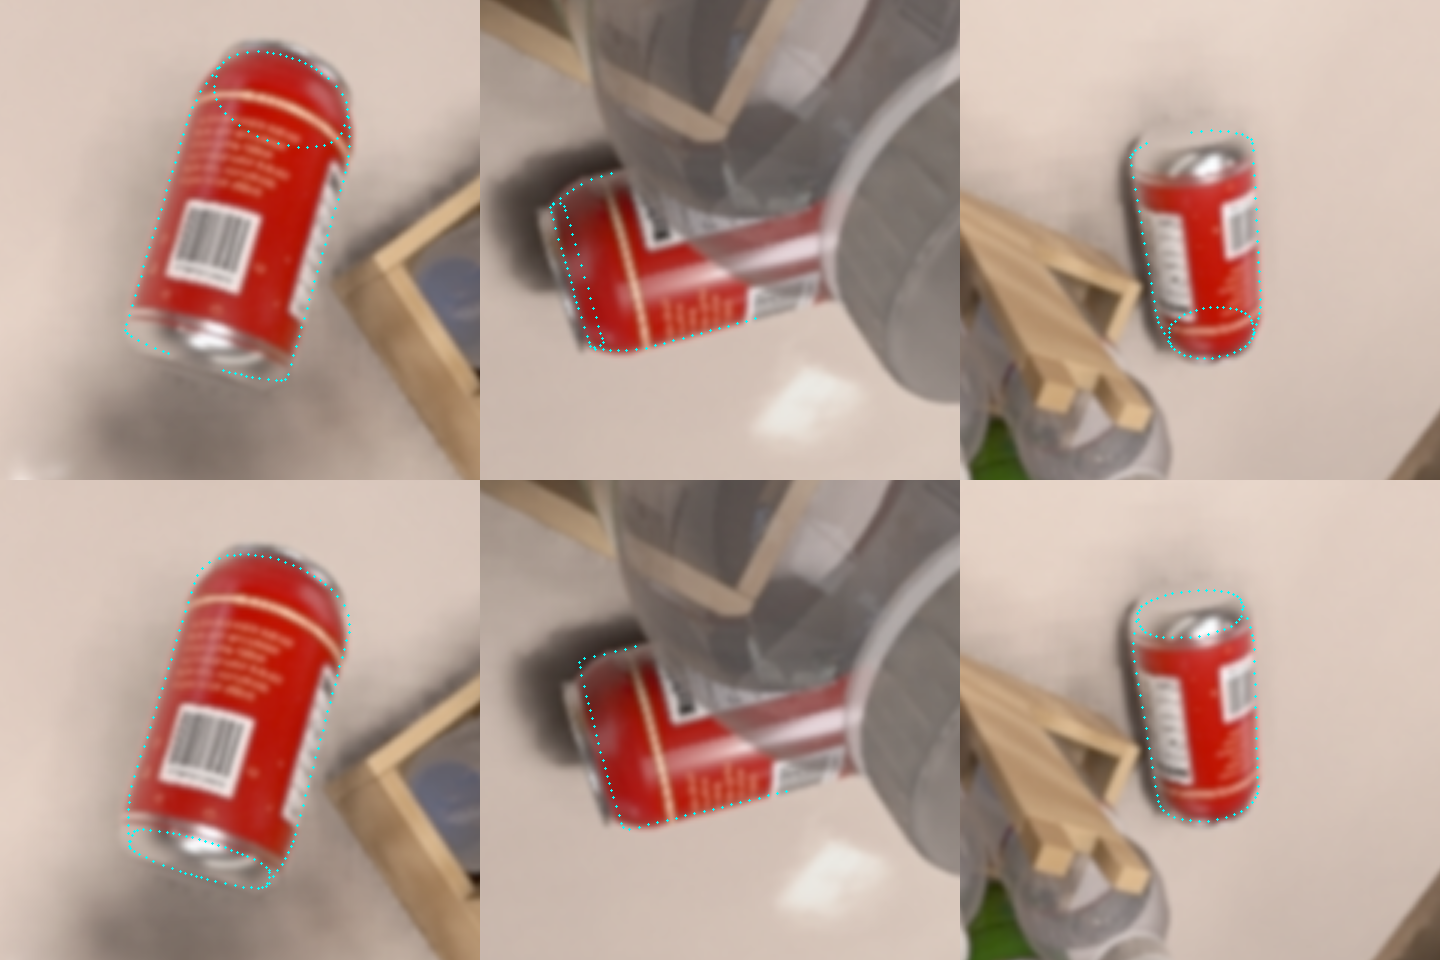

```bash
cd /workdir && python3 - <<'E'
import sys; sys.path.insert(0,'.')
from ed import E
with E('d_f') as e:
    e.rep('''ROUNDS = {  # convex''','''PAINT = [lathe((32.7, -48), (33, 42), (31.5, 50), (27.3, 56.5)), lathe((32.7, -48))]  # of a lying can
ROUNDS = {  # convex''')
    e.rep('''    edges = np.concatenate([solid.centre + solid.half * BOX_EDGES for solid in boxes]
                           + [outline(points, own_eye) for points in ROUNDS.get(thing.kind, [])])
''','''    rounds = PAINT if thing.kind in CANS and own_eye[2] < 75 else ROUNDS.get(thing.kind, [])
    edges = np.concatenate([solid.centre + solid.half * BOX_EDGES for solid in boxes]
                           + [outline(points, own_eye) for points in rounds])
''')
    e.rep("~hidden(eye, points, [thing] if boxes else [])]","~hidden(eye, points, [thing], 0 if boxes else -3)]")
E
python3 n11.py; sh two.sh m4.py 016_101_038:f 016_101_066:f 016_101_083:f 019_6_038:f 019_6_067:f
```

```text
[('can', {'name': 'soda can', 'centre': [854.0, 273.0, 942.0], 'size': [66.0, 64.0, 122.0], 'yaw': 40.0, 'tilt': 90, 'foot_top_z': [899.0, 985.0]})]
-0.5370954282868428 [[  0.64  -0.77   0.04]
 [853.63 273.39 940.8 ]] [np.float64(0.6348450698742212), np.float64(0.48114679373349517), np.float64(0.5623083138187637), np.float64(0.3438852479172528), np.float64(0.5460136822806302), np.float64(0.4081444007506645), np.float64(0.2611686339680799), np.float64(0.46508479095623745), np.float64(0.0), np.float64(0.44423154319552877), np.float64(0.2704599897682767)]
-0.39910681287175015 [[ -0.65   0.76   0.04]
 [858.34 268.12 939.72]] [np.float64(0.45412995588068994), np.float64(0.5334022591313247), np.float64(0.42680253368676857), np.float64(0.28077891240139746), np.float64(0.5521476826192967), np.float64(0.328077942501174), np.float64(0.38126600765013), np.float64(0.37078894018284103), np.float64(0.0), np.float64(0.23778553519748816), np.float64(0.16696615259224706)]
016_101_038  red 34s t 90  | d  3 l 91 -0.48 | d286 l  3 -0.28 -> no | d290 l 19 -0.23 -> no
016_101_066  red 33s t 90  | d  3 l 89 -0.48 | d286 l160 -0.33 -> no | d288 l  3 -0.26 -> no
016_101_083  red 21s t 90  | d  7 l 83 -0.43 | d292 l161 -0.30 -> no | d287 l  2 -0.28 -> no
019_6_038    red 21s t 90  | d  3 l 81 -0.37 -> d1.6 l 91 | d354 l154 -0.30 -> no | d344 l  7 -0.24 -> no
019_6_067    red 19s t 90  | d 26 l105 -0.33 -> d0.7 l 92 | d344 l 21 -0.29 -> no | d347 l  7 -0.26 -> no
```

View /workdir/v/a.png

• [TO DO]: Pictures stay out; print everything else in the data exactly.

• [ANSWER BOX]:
```bash
cd /workdir && python3 - <<'E'
import sys; sys.path.insert(0,'.')
from ed import E
with E('d_f') as e:
    e.rep('''ROUNDS = {  # convex''','''PAINT = [lathe((32.7, -48), (33, 42), (31.5, 50), (27.3, 56.5)), lathe((32.7, -48))]  # of a lying can
ROUNDS = {  # convex''')
    e.rep('''    edges = np.concatenate([solid.centre + solid.half * BOX_EDGES for solid in boxes]
                           + [outline(points, own_eye) for points in ROUNDS.get(thing.kind, [])])
''','''    rounds = PAINT if thing.kind in CANS and own_eye[2] < 75 else ROUNDS.get(thing.kind, [])
    edges = np.concatenate([solid.centre + solid.half * BOX_EDGES for solid in boxes]
                           + [outline(points, own_eye) for points in rounds])
''')
    e.rep("~hidden(eye, points, [thing] if boxes else [])]","~hidden(eye, points, [thing], 0 if boxes else -3)]")
E
python3 n11.py; sh two.sh m4.py 016_101_038:f 016_101_066:f 016_101_083:f 019_6_038:f 019_6_067:f
```

```text
[('can', {'name': 'soda can', 'centre': [854.0, 273.0, 942.0], 'size': [66.0, 64.0, 122.0], 'yaw': 40.0, 'tilt': 90, 'foot_top_z': [899.0, 985.0]})]
-0.5370954282868428 [[  0.64  -0.77   0.04]
 [853.63 273.39 940.8 ]] [np.float64(0.6348450698742212), np.float64(0.48114679373349517), np.float64(0.5623083138187637), np.float64(0.3438852479172528), np.float64(0.5460136822806302), np.float64(0.4081444007506645), np.float64(0.2611686339680799), np.float64(0.46508479095623745), np.float64(0.0), np.float64(0.44423154319552877), np.float64(0.2704599897682767)]
-0.39910681287175015 [[ -0.65   0.76   0.04]
 [858.34 268.12 939.72]] [np.float64(0.45412995588068994), np.float64(0.5334022591313247), np.float64(0.42680253368676857), np.float64(0.28077891240139746), np.float64(0.5521476826192967), np.float64(0.328077942501174), np.float64(0.38126600765013), np.float64(0.37078894018284103), np.float64(0.0), np.float64(0.23778553519748816), np.float64(0.16696615259224706)]
016_101_038  red 34s t 90  | d  3 l 91 -0.48 | d286 l  3 -0.28 -> no | d290 l 19 -0.23 -> no
016_101_066  red 33s t 90  | d  3 l 89 -0.48 | d286 l160 -0.33 -> no | d288 l  3 -0.26 -> no
016_101_083  red 21s t 90  | d  7 l 83 -0.43 | d292 l161 -0.30 -> no | d287 l  2 -0.28 -> no
019_6_038    red 21s t 90  | d  3 l 81 -0.37 -> d1.6 l 91 | d354 l154 -0.30 -> no | d344 l  7 -0.24 -> no
019_6_067    red 19s t 90  | d 26 l105 -0.33 -> d0.7 l 92 | d344 l 21 -0.29 -> no | d347 l  7 -0.26 -> no
```

View /workdir/v/a.png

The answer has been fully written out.